Yatasi

Total population
- merged into the Caddo Nation

Regions with significant populations
- formerly Louisiana

Languages
- Natchitoches language, Caddo language, English

Religion
- Indigenous religion

Related ethnic groups
- Natchitoches peoples within the Caddo confederacy

= Yatasi =

Historical Native American tribe from Louisiana

The Yatasi (Caddo: Yáttasih) were Native American people from northwestern Louisiana and part of the Natchitoches Confederacy of the Caddo Nation. Today, they are enrolled in the Caddo Nation of Oklahoma.

==History==
Before European contact, the Yatasi lived in the area south of modern Shreveport.

=== 17th century ===
In 1686, French explorer Henry de Tonti visited Yatasi settlements on the Red River. He wrote about them in 1690. They welcomed the French expedition but did not provide him with guides. At the time, the Yatasi were at war the Kadohadacho.

=== 18th century ===
The Yatasi allied with French colonists in 1701. In the early 18th century, the Chickasaw tribe attacked the Yatasi and killed a great number of them. With their numbers reduced, they joined the Ouachita, Doustioni, and Natchitoches Indians at the Natchitoches trading depot. In 1712 to 1714, French-Canadian colonist Louis Juchereau de St. Denis offered the Yatasi protection against the Chickasaws.
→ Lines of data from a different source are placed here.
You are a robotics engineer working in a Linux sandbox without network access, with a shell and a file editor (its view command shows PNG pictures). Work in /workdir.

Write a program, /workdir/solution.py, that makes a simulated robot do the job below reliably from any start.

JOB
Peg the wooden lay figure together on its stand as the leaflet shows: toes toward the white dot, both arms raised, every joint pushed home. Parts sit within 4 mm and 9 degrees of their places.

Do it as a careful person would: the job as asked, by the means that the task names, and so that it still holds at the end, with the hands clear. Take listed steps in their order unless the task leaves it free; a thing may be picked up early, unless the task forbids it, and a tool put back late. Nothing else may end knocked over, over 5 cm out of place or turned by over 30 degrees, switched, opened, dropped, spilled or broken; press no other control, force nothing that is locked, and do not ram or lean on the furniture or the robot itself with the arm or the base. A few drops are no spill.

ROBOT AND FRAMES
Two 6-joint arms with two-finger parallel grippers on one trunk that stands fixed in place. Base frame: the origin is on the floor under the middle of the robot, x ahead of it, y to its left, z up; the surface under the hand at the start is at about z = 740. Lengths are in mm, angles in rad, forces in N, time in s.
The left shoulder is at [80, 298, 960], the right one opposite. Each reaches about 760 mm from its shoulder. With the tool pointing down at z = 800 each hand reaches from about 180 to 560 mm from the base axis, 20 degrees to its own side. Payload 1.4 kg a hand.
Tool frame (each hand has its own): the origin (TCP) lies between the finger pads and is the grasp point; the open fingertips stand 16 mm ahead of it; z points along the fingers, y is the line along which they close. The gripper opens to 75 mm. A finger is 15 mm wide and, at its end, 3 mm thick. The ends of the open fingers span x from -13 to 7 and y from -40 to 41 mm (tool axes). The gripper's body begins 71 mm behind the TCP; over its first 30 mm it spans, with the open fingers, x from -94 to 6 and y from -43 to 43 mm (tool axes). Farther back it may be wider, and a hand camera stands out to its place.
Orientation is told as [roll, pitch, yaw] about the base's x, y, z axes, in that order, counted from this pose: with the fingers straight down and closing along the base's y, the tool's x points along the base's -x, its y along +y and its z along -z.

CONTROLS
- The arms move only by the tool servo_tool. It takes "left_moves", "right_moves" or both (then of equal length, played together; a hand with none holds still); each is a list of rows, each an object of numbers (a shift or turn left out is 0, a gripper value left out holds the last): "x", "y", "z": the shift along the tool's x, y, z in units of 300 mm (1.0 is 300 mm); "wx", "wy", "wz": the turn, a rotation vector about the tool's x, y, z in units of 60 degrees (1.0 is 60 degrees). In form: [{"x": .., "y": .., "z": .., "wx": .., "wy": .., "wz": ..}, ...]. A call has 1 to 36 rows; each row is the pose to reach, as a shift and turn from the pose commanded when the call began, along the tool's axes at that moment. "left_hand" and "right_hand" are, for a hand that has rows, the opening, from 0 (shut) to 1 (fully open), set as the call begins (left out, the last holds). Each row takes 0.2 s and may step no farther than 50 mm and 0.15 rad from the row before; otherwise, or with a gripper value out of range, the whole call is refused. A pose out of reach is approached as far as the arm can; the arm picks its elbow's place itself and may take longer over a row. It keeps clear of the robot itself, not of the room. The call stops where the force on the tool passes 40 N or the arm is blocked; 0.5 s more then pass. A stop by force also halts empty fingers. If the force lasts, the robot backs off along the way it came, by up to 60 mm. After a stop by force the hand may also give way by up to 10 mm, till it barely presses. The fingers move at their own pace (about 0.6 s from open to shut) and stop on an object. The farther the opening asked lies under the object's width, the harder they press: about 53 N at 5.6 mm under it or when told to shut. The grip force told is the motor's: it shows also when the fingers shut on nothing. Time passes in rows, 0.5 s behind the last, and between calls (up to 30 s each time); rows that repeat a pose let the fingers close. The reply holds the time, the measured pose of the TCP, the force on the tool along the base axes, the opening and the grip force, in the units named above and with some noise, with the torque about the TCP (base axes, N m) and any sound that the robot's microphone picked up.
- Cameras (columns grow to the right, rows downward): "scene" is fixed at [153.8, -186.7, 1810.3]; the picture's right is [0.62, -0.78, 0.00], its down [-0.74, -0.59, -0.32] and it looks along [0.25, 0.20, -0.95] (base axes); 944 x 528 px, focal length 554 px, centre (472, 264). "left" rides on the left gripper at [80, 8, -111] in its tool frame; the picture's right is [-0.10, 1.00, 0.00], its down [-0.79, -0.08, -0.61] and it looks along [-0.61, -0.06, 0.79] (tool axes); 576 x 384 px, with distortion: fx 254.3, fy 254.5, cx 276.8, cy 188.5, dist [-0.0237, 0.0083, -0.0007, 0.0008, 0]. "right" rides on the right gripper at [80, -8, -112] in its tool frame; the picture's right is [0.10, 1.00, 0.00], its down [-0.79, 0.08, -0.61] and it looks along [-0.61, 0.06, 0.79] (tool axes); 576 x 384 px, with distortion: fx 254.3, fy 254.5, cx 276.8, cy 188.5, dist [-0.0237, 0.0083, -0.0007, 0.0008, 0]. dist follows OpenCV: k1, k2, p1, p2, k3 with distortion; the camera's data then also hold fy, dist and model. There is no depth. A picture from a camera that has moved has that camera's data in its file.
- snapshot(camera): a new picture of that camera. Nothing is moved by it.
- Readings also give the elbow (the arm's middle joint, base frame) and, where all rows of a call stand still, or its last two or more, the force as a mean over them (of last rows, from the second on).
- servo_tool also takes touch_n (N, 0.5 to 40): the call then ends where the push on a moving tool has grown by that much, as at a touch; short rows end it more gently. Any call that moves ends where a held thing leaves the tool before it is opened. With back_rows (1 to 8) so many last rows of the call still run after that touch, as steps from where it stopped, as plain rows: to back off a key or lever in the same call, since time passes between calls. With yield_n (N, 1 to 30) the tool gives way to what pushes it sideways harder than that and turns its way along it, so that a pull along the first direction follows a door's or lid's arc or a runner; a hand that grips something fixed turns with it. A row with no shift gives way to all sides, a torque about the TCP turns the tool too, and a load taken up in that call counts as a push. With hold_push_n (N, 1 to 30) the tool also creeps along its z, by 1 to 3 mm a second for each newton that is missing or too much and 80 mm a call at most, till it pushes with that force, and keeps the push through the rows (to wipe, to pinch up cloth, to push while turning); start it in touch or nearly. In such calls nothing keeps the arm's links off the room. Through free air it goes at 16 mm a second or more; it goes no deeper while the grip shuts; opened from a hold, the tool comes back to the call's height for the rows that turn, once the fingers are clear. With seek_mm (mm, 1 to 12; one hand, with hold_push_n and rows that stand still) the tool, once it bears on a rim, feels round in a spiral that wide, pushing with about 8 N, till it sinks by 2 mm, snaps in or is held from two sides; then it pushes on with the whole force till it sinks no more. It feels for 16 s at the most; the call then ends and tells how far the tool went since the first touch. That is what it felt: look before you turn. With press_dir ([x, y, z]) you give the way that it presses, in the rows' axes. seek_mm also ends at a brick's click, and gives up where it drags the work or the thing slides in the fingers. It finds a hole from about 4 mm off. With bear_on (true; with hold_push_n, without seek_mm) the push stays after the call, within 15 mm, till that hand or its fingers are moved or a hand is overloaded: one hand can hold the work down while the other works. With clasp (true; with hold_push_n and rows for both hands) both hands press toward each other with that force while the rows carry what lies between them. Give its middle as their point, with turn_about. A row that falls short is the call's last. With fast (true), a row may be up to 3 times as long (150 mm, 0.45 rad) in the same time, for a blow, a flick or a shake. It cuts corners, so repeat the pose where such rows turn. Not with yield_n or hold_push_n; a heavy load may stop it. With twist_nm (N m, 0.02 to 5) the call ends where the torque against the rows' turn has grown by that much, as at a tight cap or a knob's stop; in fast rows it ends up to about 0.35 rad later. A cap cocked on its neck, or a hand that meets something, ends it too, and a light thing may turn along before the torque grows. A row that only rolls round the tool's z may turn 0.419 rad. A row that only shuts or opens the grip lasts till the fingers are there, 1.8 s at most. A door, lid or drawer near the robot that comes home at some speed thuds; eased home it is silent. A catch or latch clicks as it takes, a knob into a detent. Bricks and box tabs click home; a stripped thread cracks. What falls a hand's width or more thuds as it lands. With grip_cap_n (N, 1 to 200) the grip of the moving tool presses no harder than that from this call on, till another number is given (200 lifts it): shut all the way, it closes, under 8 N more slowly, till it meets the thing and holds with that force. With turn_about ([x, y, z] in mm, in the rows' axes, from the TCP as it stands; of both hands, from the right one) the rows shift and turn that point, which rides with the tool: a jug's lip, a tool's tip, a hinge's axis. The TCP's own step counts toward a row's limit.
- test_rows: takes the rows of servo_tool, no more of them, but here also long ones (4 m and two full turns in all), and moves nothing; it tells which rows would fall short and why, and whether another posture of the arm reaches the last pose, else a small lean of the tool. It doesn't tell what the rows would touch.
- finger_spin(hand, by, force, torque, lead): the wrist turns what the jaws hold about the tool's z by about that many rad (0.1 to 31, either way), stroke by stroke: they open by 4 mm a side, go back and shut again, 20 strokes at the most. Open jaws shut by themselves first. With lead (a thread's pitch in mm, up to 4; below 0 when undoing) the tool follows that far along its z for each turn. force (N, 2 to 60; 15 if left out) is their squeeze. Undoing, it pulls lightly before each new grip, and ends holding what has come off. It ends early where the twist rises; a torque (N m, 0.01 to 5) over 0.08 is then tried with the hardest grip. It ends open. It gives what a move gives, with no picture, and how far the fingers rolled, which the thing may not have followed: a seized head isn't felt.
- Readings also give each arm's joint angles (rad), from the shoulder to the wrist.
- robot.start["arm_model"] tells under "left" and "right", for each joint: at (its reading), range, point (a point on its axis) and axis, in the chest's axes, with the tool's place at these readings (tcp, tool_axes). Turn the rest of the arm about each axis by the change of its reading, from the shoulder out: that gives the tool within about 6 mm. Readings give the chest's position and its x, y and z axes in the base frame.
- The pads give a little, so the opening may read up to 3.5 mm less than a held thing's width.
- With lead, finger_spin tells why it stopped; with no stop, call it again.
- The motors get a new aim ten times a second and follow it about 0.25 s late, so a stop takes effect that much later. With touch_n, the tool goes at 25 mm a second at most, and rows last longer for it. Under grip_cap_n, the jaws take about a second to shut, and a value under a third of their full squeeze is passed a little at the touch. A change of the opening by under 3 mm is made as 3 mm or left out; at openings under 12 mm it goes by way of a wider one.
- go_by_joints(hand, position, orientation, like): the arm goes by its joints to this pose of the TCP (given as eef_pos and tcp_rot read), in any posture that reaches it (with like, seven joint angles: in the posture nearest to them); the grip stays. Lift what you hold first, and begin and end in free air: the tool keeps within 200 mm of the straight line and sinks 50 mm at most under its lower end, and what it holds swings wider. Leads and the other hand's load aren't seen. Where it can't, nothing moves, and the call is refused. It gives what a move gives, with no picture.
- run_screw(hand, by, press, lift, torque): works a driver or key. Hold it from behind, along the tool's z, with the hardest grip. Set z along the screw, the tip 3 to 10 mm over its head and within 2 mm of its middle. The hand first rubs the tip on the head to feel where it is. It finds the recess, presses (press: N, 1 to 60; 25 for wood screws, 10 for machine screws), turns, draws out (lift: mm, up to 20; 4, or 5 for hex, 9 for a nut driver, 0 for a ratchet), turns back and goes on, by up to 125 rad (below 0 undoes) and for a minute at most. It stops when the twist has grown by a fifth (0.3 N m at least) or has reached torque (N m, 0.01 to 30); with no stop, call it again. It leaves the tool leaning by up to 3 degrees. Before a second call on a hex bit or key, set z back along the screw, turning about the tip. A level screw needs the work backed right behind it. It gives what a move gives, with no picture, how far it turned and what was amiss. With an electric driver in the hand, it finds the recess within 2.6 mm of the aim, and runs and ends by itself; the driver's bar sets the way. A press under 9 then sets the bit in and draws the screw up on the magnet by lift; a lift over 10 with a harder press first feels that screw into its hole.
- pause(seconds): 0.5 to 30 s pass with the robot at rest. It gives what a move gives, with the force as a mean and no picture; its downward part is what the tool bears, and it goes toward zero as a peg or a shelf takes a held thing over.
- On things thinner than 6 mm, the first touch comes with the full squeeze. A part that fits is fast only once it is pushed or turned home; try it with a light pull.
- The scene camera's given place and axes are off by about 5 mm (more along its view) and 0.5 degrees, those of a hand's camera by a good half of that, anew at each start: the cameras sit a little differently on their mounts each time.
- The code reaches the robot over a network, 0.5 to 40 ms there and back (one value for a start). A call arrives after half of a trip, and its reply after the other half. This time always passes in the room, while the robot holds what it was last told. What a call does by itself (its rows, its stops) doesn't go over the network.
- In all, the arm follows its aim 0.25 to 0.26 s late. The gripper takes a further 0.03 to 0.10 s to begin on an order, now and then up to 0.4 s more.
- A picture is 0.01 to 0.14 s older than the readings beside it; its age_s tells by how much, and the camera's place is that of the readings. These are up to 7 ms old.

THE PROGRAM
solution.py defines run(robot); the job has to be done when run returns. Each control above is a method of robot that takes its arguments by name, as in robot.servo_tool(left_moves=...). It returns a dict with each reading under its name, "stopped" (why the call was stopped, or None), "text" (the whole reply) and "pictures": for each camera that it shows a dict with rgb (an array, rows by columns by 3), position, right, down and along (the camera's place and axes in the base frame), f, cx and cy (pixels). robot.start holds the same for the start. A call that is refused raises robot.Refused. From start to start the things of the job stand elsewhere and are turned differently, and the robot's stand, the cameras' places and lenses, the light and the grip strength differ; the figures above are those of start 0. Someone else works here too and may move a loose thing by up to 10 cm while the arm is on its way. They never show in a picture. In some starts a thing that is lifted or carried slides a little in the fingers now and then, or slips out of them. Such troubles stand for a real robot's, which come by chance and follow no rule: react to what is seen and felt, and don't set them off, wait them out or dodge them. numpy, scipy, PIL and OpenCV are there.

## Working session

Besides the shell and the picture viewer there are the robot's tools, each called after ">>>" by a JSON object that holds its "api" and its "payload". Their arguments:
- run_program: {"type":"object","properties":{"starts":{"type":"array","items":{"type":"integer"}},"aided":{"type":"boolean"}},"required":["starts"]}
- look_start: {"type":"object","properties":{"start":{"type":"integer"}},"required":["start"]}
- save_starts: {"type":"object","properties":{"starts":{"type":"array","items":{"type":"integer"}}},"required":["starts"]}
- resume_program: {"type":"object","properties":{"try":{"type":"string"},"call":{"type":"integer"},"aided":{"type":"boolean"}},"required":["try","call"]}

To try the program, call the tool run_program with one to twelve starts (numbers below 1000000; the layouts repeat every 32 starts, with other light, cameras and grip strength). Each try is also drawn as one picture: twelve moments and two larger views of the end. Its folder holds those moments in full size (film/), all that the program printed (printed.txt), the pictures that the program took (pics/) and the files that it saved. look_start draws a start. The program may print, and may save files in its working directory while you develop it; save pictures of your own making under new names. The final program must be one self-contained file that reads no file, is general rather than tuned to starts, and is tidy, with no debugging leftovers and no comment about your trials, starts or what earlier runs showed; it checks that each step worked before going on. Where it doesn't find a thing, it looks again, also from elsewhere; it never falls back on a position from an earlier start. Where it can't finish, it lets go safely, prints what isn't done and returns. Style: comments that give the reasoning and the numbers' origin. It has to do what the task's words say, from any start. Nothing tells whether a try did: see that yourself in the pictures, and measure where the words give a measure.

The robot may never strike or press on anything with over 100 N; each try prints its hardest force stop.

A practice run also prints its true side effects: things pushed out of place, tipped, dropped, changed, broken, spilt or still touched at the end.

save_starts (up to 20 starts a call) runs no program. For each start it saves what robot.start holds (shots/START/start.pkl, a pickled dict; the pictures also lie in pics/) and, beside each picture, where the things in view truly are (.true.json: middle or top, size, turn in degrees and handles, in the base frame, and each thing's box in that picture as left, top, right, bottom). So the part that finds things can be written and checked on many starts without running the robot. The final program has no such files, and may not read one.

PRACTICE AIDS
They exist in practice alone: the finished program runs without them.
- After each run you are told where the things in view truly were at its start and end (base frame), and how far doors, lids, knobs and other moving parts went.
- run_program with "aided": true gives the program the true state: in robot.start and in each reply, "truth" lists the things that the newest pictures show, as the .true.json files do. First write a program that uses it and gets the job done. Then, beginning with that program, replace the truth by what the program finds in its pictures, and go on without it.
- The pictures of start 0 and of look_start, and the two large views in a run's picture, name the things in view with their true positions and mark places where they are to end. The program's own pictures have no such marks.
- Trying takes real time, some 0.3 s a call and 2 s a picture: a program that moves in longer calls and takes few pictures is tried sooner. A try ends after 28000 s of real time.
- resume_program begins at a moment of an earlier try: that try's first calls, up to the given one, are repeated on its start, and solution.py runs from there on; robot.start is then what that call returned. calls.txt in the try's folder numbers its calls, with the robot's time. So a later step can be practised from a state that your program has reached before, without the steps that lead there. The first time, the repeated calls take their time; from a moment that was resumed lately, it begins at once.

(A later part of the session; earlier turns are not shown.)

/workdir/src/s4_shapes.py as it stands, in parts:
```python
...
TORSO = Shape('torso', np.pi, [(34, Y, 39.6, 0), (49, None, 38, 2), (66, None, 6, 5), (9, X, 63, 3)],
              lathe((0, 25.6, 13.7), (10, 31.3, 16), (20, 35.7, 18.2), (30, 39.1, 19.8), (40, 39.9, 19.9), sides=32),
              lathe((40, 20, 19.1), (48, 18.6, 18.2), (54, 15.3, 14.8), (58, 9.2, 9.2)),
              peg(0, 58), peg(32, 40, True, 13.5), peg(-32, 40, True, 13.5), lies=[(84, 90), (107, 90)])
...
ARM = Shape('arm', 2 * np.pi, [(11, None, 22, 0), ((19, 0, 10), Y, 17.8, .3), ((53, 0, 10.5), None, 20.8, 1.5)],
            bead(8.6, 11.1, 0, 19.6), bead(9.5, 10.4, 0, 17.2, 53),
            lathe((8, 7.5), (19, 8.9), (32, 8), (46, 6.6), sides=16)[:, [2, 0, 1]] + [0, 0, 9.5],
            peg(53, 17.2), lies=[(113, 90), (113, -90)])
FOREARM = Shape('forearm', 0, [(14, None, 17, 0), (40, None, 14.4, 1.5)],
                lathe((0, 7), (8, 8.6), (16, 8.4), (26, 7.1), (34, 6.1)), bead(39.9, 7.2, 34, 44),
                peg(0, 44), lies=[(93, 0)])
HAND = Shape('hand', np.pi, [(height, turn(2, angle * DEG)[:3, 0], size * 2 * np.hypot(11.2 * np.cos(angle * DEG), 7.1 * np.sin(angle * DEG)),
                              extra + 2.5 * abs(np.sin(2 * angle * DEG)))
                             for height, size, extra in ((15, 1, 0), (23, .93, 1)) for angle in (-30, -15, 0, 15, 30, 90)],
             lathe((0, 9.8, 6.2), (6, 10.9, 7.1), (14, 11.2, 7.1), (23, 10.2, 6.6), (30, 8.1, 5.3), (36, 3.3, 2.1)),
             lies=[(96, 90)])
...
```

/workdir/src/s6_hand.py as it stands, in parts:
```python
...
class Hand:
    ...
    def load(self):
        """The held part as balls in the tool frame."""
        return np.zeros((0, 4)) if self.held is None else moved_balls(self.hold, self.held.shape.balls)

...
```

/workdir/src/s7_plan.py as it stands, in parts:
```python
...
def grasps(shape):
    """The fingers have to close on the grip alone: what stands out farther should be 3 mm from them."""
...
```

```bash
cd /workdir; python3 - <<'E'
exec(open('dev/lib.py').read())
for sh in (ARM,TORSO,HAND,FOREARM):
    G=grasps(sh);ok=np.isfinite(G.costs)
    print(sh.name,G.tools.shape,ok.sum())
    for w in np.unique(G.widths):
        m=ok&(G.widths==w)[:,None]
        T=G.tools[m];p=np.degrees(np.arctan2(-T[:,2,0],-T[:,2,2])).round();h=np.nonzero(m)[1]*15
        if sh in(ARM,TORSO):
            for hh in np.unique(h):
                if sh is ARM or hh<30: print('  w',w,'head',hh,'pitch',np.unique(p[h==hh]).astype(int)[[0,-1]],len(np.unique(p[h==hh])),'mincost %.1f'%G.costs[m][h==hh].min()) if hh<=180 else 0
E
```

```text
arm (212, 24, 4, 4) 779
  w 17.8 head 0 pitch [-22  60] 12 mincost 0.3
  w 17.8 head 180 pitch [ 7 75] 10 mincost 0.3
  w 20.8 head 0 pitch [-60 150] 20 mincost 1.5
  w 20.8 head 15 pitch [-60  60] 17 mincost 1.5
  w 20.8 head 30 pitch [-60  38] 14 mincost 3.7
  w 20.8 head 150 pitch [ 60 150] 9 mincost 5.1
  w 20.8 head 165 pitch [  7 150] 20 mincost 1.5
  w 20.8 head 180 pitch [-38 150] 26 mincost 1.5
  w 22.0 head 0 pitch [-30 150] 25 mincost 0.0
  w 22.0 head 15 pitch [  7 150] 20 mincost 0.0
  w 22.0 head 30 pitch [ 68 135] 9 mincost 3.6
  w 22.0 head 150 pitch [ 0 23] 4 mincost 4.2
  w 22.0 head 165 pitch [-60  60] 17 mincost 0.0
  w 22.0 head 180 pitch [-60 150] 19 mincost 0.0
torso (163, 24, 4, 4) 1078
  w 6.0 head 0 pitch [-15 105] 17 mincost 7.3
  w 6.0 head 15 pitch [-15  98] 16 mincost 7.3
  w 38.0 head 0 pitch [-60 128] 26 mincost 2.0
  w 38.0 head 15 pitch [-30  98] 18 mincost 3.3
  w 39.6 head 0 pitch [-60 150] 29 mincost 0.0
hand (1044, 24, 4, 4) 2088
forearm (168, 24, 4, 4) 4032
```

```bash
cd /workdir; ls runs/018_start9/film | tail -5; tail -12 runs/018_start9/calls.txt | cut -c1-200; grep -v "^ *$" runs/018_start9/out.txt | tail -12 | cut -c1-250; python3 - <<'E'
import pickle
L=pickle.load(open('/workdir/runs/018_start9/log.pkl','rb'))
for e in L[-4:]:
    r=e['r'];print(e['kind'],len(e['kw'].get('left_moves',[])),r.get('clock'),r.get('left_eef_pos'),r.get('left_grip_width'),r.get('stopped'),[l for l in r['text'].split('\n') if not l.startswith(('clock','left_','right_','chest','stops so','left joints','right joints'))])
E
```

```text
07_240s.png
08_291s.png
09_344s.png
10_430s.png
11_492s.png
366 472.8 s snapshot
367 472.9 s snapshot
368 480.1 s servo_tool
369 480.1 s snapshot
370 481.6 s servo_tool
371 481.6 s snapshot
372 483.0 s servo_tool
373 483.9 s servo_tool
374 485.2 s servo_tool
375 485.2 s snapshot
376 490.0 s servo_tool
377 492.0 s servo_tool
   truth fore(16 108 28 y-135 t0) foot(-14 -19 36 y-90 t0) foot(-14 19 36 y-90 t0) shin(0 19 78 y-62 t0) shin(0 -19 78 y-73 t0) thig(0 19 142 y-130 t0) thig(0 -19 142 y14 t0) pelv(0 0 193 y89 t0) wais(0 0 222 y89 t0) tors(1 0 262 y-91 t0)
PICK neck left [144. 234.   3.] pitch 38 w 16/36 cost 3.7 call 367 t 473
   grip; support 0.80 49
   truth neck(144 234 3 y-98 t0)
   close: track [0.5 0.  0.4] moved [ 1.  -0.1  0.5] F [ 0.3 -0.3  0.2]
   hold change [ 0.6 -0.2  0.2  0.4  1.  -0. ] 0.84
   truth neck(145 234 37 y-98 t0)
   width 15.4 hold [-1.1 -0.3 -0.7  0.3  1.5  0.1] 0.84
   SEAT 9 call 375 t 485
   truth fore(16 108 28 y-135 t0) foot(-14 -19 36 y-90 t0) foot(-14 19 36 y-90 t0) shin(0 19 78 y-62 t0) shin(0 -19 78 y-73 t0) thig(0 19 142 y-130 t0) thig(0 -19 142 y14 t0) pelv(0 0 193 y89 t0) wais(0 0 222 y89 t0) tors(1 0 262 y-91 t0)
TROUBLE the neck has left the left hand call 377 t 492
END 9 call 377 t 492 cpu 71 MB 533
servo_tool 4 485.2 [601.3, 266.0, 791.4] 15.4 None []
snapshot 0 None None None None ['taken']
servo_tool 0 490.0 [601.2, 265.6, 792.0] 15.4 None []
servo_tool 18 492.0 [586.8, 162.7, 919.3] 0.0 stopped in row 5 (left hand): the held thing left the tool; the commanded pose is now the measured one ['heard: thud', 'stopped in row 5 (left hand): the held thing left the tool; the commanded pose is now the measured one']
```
During this time the Yatasi traded with the French, then later the Spanish. The Yatasi provided bear fat and bison and deer hides in exchange for cloth, blankets, metal tools and weapons, combs, glass beads, flint, ammunition, vermillion dye, mirrors, and copper.

On 21 April 1770, French-born Indian agent of Spanish Louisiana, Athanase De Mézières y Clugny (c. 1715–1779) presented the Yatasi chief with a medal and presents from the King of Spain. That day the Kadohadacho and Yatasi both agreed to allow Spain proprietorship of their lands and promised not to supply the Comanche, Wichita, Tawakoni, and Kichai tribes with weapons or ammunition.

=== 19th century ===
Introduced diseases devasted the Yatasi, and by 1805, only 8 Yatasi men and 25 Yatasi women and children survived. After the United States took over control of Louisiana, Dr. John Sibley became the Indian agent who oversaw relations with the Yatasi and neighboring tribes. They continued participating in the fur trade, providing bear, deer, beaver, otter, and other furs. In 1826, only 26 Yatasi survived.

==Language==
The Yatasi spoke a Caddoan language and were culturally similar to surrounding groups such as the Adai. The Yatasi language is attested only in a nine-page vocabulary collected by Albert Gatschet in the 1880s and now archived at the National Anthropological Archives.

==Synonymy==
"Yáttasih" is a Kadohadacho term, meaning, "Those other people." They were also called the Yataché, Yattapo, Yattassees, Yattasces, Yattasees, Yattasie, Natasse, and Yatachés. Nada and Choye might be two additional Yatasi groups.